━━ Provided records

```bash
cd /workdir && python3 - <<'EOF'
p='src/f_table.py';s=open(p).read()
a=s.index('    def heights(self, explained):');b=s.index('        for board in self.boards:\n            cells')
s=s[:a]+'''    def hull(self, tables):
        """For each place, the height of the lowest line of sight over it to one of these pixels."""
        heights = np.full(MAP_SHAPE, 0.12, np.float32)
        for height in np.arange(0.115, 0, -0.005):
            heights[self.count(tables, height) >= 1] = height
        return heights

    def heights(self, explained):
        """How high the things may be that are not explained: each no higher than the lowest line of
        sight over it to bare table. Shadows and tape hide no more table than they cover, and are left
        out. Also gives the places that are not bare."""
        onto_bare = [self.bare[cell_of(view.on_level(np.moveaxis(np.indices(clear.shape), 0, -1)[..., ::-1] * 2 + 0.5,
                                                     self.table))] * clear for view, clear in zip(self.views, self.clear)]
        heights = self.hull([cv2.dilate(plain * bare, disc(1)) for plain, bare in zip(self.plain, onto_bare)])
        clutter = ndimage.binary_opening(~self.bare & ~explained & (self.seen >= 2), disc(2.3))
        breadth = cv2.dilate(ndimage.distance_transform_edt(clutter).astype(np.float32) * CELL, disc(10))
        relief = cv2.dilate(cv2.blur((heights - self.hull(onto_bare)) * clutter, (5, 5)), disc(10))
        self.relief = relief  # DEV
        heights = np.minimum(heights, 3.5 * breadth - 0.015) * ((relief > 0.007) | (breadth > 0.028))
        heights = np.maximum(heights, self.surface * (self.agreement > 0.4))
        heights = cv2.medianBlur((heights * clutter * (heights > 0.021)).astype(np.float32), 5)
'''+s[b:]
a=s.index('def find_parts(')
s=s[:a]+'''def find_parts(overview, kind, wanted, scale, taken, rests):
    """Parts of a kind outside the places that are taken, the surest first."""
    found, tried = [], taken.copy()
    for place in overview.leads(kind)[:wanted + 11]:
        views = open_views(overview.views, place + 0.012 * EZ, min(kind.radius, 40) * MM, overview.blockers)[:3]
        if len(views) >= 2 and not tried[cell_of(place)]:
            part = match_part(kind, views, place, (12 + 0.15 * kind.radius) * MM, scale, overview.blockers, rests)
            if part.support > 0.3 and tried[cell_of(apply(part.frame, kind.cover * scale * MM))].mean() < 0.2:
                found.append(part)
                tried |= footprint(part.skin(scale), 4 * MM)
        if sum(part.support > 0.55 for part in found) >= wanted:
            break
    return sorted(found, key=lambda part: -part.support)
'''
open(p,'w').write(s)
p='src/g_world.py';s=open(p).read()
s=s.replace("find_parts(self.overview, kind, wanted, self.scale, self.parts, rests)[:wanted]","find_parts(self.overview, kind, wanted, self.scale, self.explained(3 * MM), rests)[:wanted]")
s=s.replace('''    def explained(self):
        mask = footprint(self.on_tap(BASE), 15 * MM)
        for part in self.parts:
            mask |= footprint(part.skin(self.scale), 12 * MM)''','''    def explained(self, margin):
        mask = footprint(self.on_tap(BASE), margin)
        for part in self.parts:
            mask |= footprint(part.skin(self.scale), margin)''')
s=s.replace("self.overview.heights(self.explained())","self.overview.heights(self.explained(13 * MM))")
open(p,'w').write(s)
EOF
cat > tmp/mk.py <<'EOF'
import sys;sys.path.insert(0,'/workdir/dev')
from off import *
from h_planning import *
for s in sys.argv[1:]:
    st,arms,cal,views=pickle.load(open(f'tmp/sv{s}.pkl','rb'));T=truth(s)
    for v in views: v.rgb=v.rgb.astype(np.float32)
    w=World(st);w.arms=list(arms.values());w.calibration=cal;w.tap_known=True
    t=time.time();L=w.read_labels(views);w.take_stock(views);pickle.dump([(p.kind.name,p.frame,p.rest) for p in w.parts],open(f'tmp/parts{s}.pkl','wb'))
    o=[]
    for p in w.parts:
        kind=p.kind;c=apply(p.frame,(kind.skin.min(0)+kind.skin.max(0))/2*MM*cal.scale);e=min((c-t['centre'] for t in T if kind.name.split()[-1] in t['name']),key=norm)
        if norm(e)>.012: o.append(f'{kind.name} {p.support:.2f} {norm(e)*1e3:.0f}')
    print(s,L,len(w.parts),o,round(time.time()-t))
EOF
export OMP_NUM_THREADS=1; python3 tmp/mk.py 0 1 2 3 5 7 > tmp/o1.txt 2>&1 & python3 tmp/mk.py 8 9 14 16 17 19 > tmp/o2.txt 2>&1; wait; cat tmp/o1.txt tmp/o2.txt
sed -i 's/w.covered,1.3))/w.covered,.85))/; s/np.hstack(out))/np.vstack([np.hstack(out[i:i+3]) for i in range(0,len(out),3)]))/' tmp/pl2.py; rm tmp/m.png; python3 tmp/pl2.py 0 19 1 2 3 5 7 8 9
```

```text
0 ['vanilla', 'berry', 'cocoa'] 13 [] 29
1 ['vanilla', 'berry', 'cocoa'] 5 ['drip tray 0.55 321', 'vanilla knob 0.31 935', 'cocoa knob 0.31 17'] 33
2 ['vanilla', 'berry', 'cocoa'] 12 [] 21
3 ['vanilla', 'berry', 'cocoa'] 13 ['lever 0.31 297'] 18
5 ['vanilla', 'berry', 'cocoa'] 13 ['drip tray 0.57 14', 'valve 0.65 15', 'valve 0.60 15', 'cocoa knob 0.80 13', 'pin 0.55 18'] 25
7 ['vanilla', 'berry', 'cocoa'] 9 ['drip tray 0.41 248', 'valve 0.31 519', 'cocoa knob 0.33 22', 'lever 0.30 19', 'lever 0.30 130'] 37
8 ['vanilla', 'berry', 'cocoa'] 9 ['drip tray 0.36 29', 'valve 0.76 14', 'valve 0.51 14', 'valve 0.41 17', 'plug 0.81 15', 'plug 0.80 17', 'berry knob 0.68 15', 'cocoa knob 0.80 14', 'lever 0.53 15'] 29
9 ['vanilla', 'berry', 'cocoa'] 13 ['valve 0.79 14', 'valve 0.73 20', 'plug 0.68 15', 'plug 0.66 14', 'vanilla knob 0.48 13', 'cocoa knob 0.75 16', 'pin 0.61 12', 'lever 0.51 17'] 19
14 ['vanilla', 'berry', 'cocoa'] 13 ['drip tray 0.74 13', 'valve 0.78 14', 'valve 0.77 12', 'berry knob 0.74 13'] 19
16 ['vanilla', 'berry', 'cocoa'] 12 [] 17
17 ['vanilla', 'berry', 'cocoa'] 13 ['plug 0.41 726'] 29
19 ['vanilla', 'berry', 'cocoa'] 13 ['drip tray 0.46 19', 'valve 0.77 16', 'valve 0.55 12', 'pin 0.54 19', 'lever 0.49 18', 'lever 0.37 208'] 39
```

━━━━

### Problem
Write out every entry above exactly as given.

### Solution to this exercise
```bash
cd /workdir && python3 - <<'EOF'
p='src/f_table.py';s=open(p).read()
a=s.index('    def heights(self, explained):');b=s.index('        for board in self.boards:\n            cells')
s=s[:a]+'''    def hull(self, tables):
        """For each place, the height of the lowest line of sight over it to one of these pixels."""
        heights = np.full(MAP_SHAPE, 0.12, np.float32)
        for height in np.arange(0.115, 0, -0.005):
            heights[self.count(tables, height) >= 1] = height
        return heights

    def heights(self, explained):
        """How high the things may be that are not explained: each no higher than the lowest line of
        sight over it to bare table. Shadows and tape hide no more table than they cover, and are left
        out. Also gives the places that are not bare."""
        onto_bare = [self.bare[cell_of(view.on_level(np.moveaxis(np.indices(clear.shape), 0, -1)[..., ::-1] * 2 + 0.5,
                                                     self.table))] * clear for view, clear in zip(self.views, self.clear)]
        heights = self.hull([cv2.dilate(plain * bare, disc(1)) for plain, bare in zip(self.plain, onto_bare)])
        clutter = ndimage.binary_opening(~self.bare & ~explained & (self.seen >= 2), disc(2.3))
        breadth = cv2.dilate(ndimage.distance_transform_edt(clutter).astype(np.float32) * CELL, disc(10))
        relief = cv2.dilate(cv2.blur((heights - self.hull(onto_bare)) * clutter, (5, 5)), disc(10))
        self.relief = relief  # DEV
        heights = np.minimum(heights, 3.5 * breadth - 0.015) * ((relief > 0.007) | (breadth > 0.028))
        heights = np.maximum(heights, self.surface * (self.agreement > 0.4))
        heights = cv2.medianBlur((heights * clutter * (heights > 0.021)).astype(np.float32), 5)
'''+s[b:]
a=s.index('def find_parts(')
s=s[:a]+'''def find_parts(overview, kind, wanted, scale, taken, rests):
    """Parts of a kind outside the places that are taken, the surest first."""
    found, tried = [], taken.copy()
    for place in overview.leads(kind)[:wanted + 11]:
        views = open_views(overview.views, place + 0.012 * EZ, min(kind.radius, 40) * MM, overview.blockers)[:3]
        if len(views) >= 2 and not tried[cell_of(place)]:
            part = match_part(kind, views, place, (12 + 0.15 * kind.radius) * MM, scale, overview.blockers, rests)
            if part.support > 0.3 and tried[cell_of(apply(part.frame, kind.cover * scale * MM))].mean() < 0.2:
                found.append(part)
                tried |= footprint(part.skin(scale), 4 * MM)
        if sum(part.support > 0.55 for part in found) >= wanted:
            break
    return sorted(found, key=lambda part: -part.support)
'''
open(p,'w').write(s)
p='src/g_world.py';s=open(p).read()
s=s.replace("find_parts(self.overview, kind, wanted, self.scale, self.parts, rests)[:wanted]","find_parts(self.overview, kind, wanted, self.scale, self.explained(3 * MM), rests)[:wanted]")
s=s.replace('''    def explained(self):
        mask = footprint(self.on_tap(BASE), 15 * MM)
        for part in self.parts:
            mask |= footprint(part.skin(self.scale), 12 * MM)''','''    def explained(self, margin):
        mask = footprint(self.on_tap(BASE), margin)
        for part in self.parts:
            mask |= footprint(part.skin(self.scale), margin)''')
s=s.replace("self.overview.heights(self.explained())","self.overview.heights(self.explained(13 * MM))")
open(p,'w').write(s)
EOF
cat > tmp/mk.py <<'EOF'
import sys;sys.path.insert(0,'/workdir/dev')
from off import *
from h_planning import *
for s in sys.argv[1:]:
    st,arms,cal,views=pickle.load(open(f'tmp/sv{s}.pkl','rb'));T=truth(s)
    for v in views: v.rgb=v.rgb.astype(np.float32)
    w=World(st);w.arms=list(arms.values());w.calibration=cal;w.tap_known=True
    t=time.time();L=w.read_labels(views);w.take_stock(views);pickle.dump([(p.kind.name,p.frame,p.rest) for p in w.parts],open(f'tmp/parts{s}.pkl','wb'))
    o=[]
    for p in w.parts:
        kind=p.kind;c=apply(p.frame,(kind.skin.min(0)+kind.skin.max(0))/2*MM*cal.scale);e=min((c-t['centre'] for t in T if kind.name.split()[-1] in t['name']),key=norm)
        if norm(e)>.012: o.append(f'{kind.name} {p.support:.2f} {norm(e)*1e3:.0f}')
    print(s,L,len(w.parts),o,round(time.time()-t))
EOF
export OMP_NUM_THREADS=1; python3 tmp/mk.py 0 1 2 3 5 7 > tmp/o1.txt 2>&1 & python3 tmp/mk.py 8 9 14 16 17 19 > tmp/o2.txt 2>&1; wait; cat tmp/o1.txt tmp/o2.txt
sed -i 's/w.covered,1.3))/w.covered,.85))/; s/np.hstack(out))/np.vstack([np.hstack(out[i:i+3]) for i in range(0,len(out),3)]))/' tmp/pl2.py; rm tmp/m.png; python3 tmp/pl2.py 0 19 1 2 3 5 7 8 9
```

```text
0 ['vanilla', 'berry', 'cocoa'] 13 [] 29
1 ['vanilla', 'berry', 'cocoa'] 5 ['drip tray 0.55 321', 'vanilla knob 0.31 935', 'cocoa knob 0.31 17'] 33
2 ['vanilla', 'berry', 'cocoa'] 12 [] 21
3 ['vanilla', 'berry', 'cocoa'] 13 ['lever 0.31 297'] 18
5 ['vanilla', 'berry', 'cocoa'] 13 ['drip tray 0.57 14', 'valve 0.65 15', 'valve 0.60 15', 'cocoa knob 0.80 13', 'pin 0.55 18'] 25
7 ['vanilla', 'berry', 'cocoa'] 9 ['drip tray 0.41 248', 'valve 0.31 519', 'cocoa knob 0.33 22', 'lever 0.30 19', 'lever 0.30 130'] 37
8 ['vanilla', 'berry', 'cocoa'] 9 ['drip tray 0.36 29', 'valve 0.76 14', 'valve 0.51 14', 'valve 0.41 17', 'plug 0.81 15', 'plug 0.80 17', 'berry knob 0.68 15', 'cocoa knob 0.80 14', 'lever 0.53 15'] 29
9 ['vanilla', 'berry', 'cocoa'] 13 ['valve 0.79 14', 'valve 0.73 20', 'plug 0.68 15', 'plug 0.66 14', 'vanilla knob 0.48 13', 'cocoa knob 0.75 16', 'pin 0.61 12', 'lever 0.51 17'] 19
14 ['vanilla', 'berry', 'cocoa'] 13 ['drip tray 0.74 13', 'valve 0.78 14', 'valve 0.77 12', 'berry knob 0.74 13'] 19
16 ['vanilla', 'berry', 'cocoa'] 12 [] 17
17 ['vanilla', 'berry', 'cocoa'] 13 ['plug 0.41 726'] 29
19 ['vanilla', 'berry', 'cocoa'] 13 ['drip tray 0.46 19', 'valve 0.77 16', 'valve 0.55 12', 'pin 0.54 19', 'lever 0.49 18', 'lever 0.37 208'] 39
```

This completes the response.